Made that train. Was on it in Forest Hills when I saw colored lights filling the northern sky. It was those Shea fireworks after all. Got to see 'em and got to walk in the door before 11:30. The Mets still lost, the night was still weird and the foul ball was still elsewhere.

There's no moral except maybe that more kids should chew their thumbs.

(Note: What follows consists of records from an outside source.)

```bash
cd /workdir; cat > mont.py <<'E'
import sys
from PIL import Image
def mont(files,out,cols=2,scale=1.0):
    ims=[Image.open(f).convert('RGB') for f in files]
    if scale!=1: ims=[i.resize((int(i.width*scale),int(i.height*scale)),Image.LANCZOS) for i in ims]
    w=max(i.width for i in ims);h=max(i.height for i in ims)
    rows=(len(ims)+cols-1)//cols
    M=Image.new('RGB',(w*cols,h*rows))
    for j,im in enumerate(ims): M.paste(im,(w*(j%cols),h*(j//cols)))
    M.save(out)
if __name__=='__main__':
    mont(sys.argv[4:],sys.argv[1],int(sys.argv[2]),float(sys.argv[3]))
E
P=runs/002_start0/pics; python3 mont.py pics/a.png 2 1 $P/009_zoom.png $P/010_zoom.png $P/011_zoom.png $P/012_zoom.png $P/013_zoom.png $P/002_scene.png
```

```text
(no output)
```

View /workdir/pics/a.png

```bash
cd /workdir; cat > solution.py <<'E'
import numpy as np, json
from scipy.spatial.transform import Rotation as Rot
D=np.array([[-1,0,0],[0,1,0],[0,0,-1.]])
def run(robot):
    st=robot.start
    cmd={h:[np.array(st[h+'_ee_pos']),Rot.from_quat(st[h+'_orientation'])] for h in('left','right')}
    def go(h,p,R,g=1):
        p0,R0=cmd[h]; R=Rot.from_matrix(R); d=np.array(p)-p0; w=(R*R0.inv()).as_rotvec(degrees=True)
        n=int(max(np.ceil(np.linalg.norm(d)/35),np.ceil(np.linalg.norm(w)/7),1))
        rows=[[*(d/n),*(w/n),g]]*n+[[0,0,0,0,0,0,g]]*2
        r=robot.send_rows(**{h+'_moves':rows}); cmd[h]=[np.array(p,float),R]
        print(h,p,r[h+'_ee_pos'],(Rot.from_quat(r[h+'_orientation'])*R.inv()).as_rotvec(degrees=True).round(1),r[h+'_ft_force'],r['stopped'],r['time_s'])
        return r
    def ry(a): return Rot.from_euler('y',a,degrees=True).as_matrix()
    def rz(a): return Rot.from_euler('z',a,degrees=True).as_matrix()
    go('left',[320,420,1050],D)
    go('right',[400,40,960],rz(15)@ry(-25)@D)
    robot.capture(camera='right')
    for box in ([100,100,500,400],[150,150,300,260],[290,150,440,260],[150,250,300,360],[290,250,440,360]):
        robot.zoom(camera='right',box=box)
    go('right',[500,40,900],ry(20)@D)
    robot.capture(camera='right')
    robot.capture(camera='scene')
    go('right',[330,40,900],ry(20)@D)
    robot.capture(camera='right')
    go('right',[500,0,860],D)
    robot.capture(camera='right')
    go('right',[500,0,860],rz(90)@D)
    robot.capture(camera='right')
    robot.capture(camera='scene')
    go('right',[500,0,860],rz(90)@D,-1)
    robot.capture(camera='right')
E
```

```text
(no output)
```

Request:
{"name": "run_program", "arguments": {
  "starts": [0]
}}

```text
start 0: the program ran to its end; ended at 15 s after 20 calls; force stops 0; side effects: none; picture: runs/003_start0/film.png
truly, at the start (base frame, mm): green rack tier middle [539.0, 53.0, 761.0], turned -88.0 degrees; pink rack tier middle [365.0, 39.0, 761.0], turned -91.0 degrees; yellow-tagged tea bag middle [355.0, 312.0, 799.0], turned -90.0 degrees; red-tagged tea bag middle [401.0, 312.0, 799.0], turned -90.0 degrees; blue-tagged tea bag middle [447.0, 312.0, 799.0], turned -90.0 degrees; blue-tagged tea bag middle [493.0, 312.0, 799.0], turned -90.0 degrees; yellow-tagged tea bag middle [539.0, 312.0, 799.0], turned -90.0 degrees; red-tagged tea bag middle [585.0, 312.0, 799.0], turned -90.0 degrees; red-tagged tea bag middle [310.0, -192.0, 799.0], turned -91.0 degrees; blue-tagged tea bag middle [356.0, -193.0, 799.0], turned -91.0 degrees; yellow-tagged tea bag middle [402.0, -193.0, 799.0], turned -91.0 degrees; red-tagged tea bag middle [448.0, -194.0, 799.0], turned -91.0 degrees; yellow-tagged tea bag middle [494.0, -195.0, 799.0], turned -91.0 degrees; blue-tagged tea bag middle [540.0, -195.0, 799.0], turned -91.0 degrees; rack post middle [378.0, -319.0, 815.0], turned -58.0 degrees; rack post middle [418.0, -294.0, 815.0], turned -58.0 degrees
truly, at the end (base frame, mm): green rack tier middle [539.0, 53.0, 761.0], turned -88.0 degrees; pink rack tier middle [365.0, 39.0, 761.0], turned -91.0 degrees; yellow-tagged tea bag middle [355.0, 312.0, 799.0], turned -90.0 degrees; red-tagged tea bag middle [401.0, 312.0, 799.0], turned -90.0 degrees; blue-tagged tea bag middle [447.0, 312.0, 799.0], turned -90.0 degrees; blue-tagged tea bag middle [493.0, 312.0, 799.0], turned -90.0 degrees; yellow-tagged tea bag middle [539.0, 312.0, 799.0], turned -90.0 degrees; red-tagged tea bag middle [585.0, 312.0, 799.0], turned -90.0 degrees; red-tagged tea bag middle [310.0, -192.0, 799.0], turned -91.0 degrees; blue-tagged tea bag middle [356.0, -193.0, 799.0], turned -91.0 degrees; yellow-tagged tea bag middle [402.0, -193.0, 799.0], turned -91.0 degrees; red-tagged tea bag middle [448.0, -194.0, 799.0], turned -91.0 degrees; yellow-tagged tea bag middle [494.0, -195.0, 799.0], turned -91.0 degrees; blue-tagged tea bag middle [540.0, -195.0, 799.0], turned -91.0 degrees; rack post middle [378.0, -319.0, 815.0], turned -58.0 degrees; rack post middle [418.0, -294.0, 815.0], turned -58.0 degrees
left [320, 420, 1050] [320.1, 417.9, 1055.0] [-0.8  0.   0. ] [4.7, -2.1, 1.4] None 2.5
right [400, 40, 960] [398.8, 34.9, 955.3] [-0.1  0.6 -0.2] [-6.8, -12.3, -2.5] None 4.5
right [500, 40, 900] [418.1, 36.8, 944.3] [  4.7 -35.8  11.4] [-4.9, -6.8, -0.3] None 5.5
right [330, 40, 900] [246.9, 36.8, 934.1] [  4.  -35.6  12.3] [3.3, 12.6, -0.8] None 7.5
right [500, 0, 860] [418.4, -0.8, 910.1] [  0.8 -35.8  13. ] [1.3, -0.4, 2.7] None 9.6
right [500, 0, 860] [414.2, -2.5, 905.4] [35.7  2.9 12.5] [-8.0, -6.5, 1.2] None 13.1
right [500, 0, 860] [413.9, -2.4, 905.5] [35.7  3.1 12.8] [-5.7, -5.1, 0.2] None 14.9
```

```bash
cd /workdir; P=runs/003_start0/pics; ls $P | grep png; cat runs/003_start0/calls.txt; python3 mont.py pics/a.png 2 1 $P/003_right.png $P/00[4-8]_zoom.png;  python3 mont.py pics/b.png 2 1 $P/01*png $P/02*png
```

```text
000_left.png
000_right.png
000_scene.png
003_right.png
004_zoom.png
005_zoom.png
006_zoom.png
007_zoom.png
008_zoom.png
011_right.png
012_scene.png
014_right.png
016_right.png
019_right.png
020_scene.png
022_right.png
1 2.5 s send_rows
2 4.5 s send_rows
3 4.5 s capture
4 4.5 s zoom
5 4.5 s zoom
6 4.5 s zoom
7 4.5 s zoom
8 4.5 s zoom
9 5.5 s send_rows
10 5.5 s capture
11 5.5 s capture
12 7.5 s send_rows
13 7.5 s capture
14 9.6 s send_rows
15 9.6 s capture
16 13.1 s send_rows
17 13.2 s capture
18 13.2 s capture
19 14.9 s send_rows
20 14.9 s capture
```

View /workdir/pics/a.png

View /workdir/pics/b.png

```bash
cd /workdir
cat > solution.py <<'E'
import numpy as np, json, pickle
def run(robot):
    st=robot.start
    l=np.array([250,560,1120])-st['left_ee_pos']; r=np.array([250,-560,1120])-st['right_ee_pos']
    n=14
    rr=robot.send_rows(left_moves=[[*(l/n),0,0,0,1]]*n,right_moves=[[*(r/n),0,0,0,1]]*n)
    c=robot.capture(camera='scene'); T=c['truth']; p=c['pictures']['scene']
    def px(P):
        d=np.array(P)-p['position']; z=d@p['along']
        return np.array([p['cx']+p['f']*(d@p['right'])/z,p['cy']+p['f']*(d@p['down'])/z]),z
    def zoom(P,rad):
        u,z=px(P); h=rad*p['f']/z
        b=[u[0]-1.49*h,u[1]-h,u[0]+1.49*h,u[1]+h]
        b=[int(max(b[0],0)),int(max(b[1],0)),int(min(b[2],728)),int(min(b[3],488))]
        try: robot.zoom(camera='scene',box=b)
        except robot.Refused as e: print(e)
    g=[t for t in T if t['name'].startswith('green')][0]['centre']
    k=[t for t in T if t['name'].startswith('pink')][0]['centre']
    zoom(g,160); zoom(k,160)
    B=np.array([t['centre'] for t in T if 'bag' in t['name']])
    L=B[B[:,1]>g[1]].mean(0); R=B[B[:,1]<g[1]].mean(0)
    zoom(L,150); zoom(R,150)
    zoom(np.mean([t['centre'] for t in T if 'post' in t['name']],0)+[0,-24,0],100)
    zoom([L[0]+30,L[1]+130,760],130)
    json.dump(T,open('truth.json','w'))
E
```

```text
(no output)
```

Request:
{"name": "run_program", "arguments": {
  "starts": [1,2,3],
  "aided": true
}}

4 comments to One for the Thumb

  • Anonymous

    An usher was awakened to settle the dispute.
    (Laughing….)

  • Anonymous

    The only good things about going to the game last night were (1) teaching my kids the “Jose” chant (anyone have an MP3?) and (2) hearing Ray Charles' America the Beautiful sung to fireworks.
    The rest of the evening I could have done without.
    Thank goodness for Endy & X-Man today.
    JoAnn

  • Anonymous

    Having attended games mostly in the loge level over the past couple of years (that's where the company my dad works for has its season tickets), I could relate to what you said about really being able to see the goings-on. Just about every game, at least one foul ball comes within a couple of rows of where we're seated, but never quite close enough to get.
    I did get hit in the hand by a batting-practice home run once, back in '98. One of the players from the opposing team (I'm pretty sure it was Dante Bichette) saw what happened and made sure someone gave me the ball.

  • Anonymous

    I went to a Pawtucket Pawsox game on that weird and unfortunate night and there was a lined shot towards the roof of the upper deck which ricocheted straight down and hit a little girl. It was pretty scary. So scary, in fact, that I almost missed the diving catch that Adam Stern made in left field immediately afterwards. (Stern, David Pauley, Wily Mo Pena–I was surprised how many names I recognized).
    The Mets will always be my #1 team, but I gotta say, what I've done with the Pawsox is almost as special to me. I've been to somewhere in the neighborhood of a dozen Pawsox games in my lifetime and I've only lost once (and we arrived in the 3rd inning, so it hardly counts). The majority of those games were won in walk-off fashion (at least three of which were in extra-innings). Somehow, at McCoy stadium (home of the world's longest game (33 innings 25 years ago)) baseball hits all the spots.
    This time, the Pawsox fell behind quickly, 7-1, with some of the worst infield play I've ever seen. I thought some of the Cyclones I'd seen on opening day had found their way onto the Pawsox. To make things worse, we had standing room-only tickets (as is often the case at McCoy Stadium, regardless of the Pawsox record). But why did I ever doubt the good ol' Pawsox? They scored 8 runs in the final three innings. A reliever came in with the bases loaded and 1 out and escaped unscathed. David Murphy, the right fielder, gunned-down a runner at the plate to end the top of the tenth. A “Red Baron” and his manager (a Phillie farm team, I've seen Charlie Manuel himself throw out twice) were thrown out for arguing about the ump's erratically mobile strike-zone (Angel Hernandez's disciples). And the Pawsox won in the bottom of the tenth.
    Pawsox games are funny like that. Maybe the Mets could a learn a thing or two. Tuesday's game was a step in the right direction.